A former Khmer Rouge soldier said he narrowly avoided a forced marriage under the regime and described how he constructed spike traps to wound Vietnamese troops during testimony at the Khmer Rouge tribunal yesterday.

Sun Vuth, a civil party and witness, said eight couples were arranged to be married by Angkar, the name used for the Khmer Rouge leadership, in a Mondulkiri province ceremony, but he protested.

Vuth said the seven other couples did not love each other but were monitored after the ceremony to ensure they consummated their marriages, and those who failed were reported to the upper echelons for their betrayal.

While sexual relations were expected for arranged couples, the witness said “love affairs” were forbidden for combatants outside of marriage under the Khmer Rouge’s 12 moral commandments.
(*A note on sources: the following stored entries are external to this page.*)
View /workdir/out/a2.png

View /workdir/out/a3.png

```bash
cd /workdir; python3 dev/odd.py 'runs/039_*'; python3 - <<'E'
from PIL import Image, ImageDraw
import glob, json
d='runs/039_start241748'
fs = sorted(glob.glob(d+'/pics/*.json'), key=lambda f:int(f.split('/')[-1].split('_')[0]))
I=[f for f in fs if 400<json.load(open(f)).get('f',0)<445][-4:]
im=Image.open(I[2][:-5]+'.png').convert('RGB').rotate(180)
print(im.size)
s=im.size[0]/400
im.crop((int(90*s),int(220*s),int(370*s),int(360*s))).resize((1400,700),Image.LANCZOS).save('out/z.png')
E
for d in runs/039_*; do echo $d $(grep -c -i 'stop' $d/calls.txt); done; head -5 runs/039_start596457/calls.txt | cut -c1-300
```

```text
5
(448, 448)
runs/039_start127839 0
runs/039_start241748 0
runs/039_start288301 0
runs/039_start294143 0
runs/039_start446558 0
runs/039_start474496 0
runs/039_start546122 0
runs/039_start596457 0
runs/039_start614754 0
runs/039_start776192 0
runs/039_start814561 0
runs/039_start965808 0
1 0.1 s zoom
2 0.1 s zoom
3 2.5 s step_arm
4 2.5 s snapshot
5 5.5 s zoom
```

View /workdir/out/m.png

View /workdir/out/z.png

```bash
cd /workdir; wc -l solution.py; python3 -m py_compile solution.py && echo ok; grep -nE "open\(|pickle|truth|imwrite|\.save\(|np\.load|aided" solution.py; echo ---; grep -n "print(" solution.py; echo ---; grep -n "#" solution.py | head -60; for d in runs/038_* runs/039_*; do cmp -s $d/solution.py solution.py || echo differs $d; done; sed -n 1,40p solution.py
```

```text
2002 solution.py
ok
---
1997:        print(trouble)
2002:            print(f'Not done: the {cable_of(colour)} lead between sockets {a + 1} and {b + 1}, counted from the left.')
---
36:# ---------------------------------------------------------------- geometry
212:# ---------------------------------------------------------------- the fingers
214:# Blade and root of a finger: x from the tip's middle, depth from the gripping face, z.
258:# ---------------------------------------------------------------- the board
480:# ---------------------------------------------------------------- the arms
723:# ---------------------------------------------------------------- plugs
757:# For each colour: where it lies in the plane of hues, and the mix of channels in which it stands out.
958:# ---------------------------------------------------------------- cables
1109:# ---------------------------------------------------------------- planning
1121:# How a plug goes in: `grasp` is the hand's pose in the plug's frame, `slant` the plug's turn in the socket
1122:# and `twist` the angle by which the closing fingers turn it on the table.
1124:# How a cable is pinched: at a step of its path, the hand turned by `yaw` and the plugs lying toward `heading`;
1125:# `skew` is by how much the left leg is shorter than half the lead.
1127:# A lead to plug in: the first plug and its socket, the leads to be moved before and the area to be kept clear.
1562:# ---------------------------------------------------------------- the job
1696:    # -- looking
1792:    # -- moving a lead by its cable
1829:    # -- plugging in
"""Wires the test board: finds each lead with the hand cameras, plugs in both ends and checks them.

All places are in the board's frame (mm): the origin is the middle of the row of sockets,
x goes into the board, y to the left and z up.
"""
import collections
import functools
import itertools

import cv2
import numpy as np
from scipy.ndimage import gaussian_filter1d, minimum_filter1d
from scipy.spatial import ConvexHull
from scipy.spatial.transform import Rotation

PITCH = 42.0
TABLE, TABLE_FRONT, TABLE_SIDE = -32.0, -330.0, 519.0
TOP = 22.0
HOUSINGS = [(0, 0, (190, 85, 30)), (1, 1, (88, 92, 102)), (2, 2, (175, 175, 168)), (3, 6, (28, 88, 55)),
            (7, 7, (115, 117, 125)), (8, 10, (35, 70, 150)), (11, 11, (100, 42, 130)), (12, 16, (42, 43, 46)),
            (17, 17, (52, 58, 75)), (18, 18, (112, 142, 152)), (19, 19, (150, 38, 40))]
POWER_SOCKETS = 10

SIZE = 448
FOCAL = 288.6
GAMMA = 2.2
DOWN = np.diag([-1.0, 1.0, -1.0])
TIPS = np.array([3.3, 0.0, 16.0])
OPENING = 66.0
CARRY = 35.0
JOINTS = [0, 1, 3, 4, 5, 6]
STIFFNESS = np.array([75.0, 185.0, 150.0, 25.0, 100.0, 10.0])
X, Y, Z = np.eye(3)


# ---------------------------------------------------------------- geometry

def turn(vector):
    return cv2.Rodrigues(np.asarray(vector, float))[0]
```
“It was our nature to chit chat with the opposite sex. During the regime, that was prohibited,” Vuth said.

“If I were to speak to a woman alone, I might be accused of committing a moral offence.”

He said for minor crimes of this sort, the offenders would not be killed but were sent to a “self-criticism meeting”.

Appointed head of a company within Sector 105 in 1977, he said he dug trenches and laid traps during his patrol of the Vietnamese border.

At first, he told the court, he shook hands with Vietnamese troops, but when they claimed their land was within Cambodian territory, Vuth followed the order from Angkar to fight and protect the border.

“When they came, we shot at them, and seven of them were killed,” he said.

“They fell into our spike traps . . . they dragged their wounded people away.”

Anita Guisse, defence counsel for Khieu Samphan, probed the witness as to why there were inconsistencies in his story, highlighting conflicting details about his job promotion, his arrest, and the time he spent in a prison in Koh Nhek district.

She also questioned why the torture and detention he detailed on Wednesday received no mention in one of his interviews with investigating judges.

Vuth claimed he had not been asked about his personal suffering during the interview, and explained he later escaped from prison by prying open a locked door with a metal bar, taking two other detainees with him.

Before the court adjourned for the day, the trial chamber heard submissions on Nuon Chea’s defence team’s request for more days to question an upcoming witness – known only as 2-TCW-916 but described as “one of the most important witnesses in Case 002/02” – in relation to the S-21 detention centre.

The trial will resume on Monday with a new witness to be questioned about the treatment of the Cham Muslim people under Democratic Kampuchea rule.